Secara keseluruhan, catatan hitam reformasi di Indonesia menunjukkan bahwa masih ada banyak masalah yang harus diatasi di negara ini untuk mencapai masyarakat yang lebih adil, demokratis, dan sejahtera. Tantangan saat ini hingga nanti pemilu 2024 masih tetap sama. Pertanyaan saat ini, pasca adanya kepemimpinan baru nanti mampunkah persoalan-persolan ini dijawab? Apa kah mereka akan tetap jadi kader partai yang manut sama ibu?

Maka, kalau dari saya, selama sistem kita masih liberal dan bertulang punggung pada uang, negeri ini tidak akan meredeka secara utuh, rakyat tidak pernah menjadi rakyat dalam arti yang sesunggugnya, mereka hanya akan jadi alat bagi setan dan iblis berwujud penguasa dan pemodal.

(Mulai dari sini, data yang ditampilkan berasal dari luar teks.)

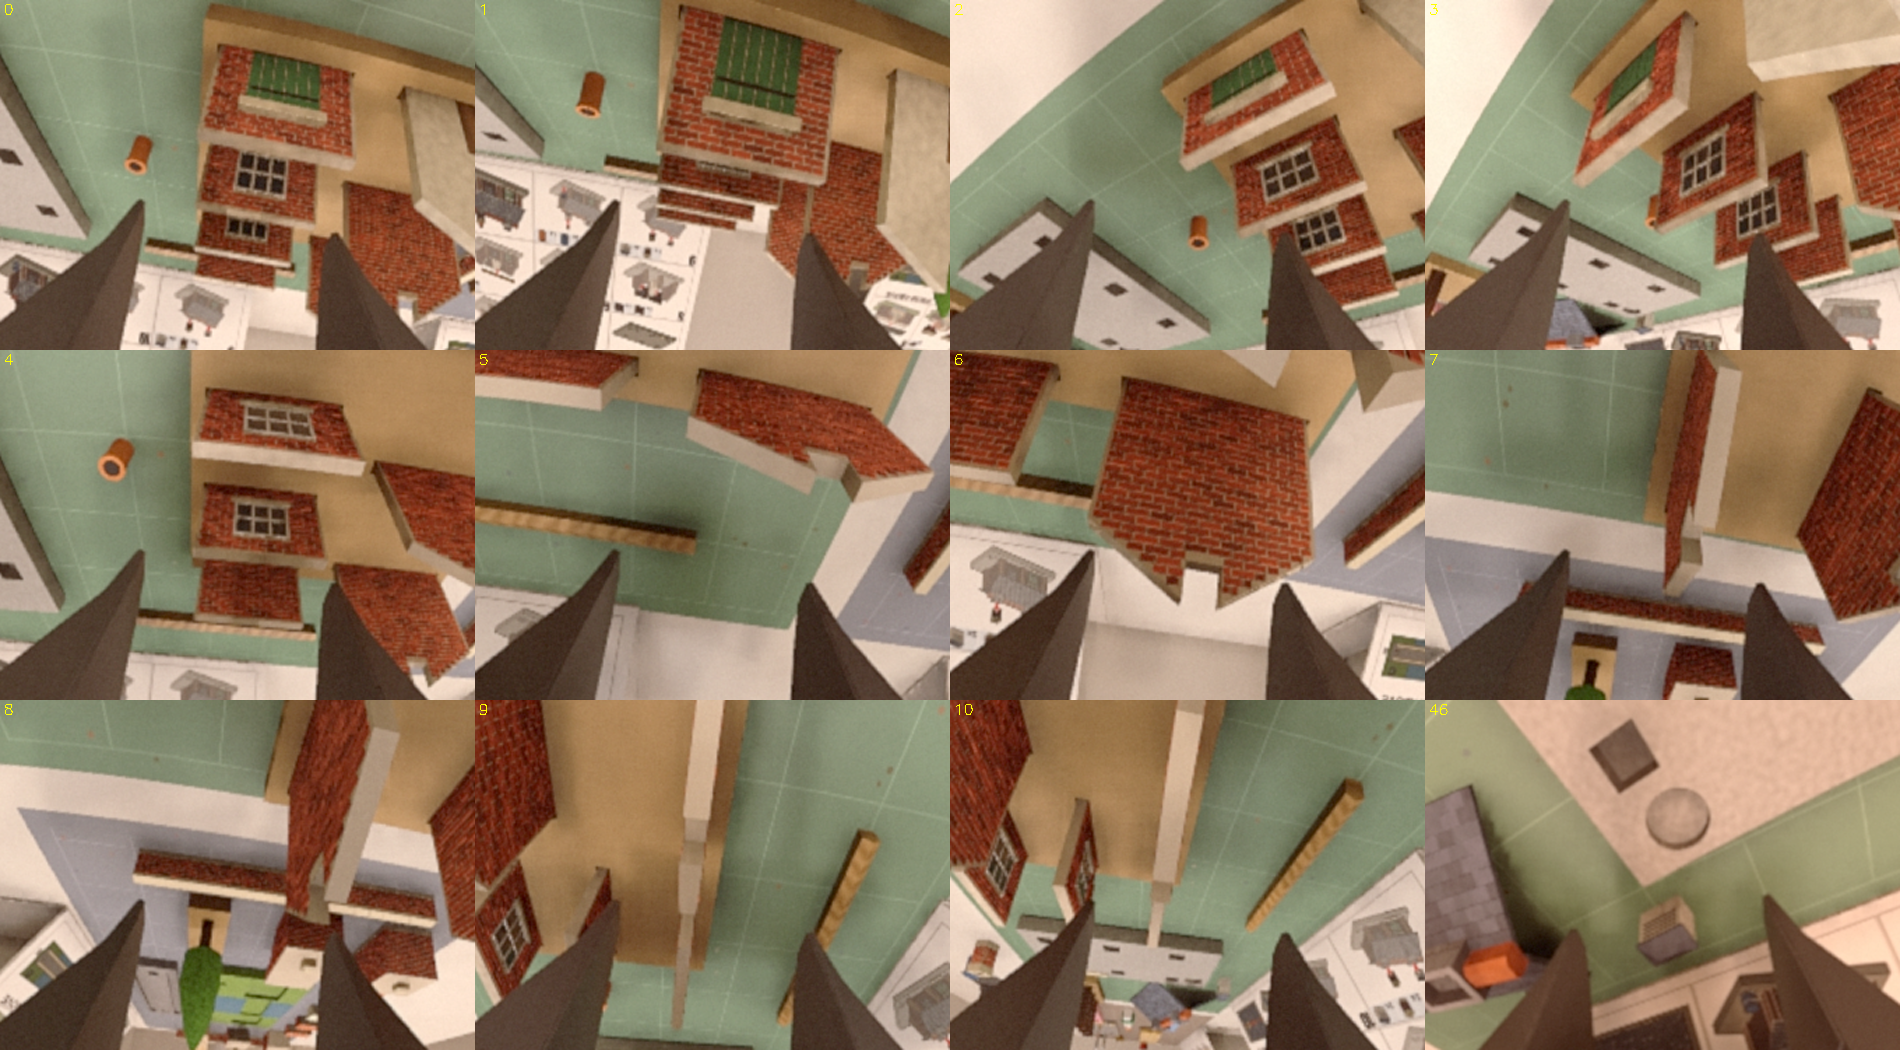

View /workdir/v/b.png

Millenial sebagai suara penentu dalam semua proses pembangunan bangsa, tidak boleh terjebak dalam ruang-ruang politik jangka pendek. Sudah saatnya kita menyiapkan desain mesa depan yang digerakkan secara kolektif dengan melakukan perlawanan secara konsisten dan tanpa jeda. Sebagaimana perlawanan yang dilakukan oleh Rasulullah dalam membumikan Islam yang Rahmatan Lil ‘Alamin. Ada banyak jalan dalam melakukan perlawan, mulalui gerakan kebudayan, gerakan politik secara masif atau gerakan revolusi? Semua menjadi pilihan yang bisa terjadi kapan saja. Api perlawanan harus terus menyala dan tidak boleh padam.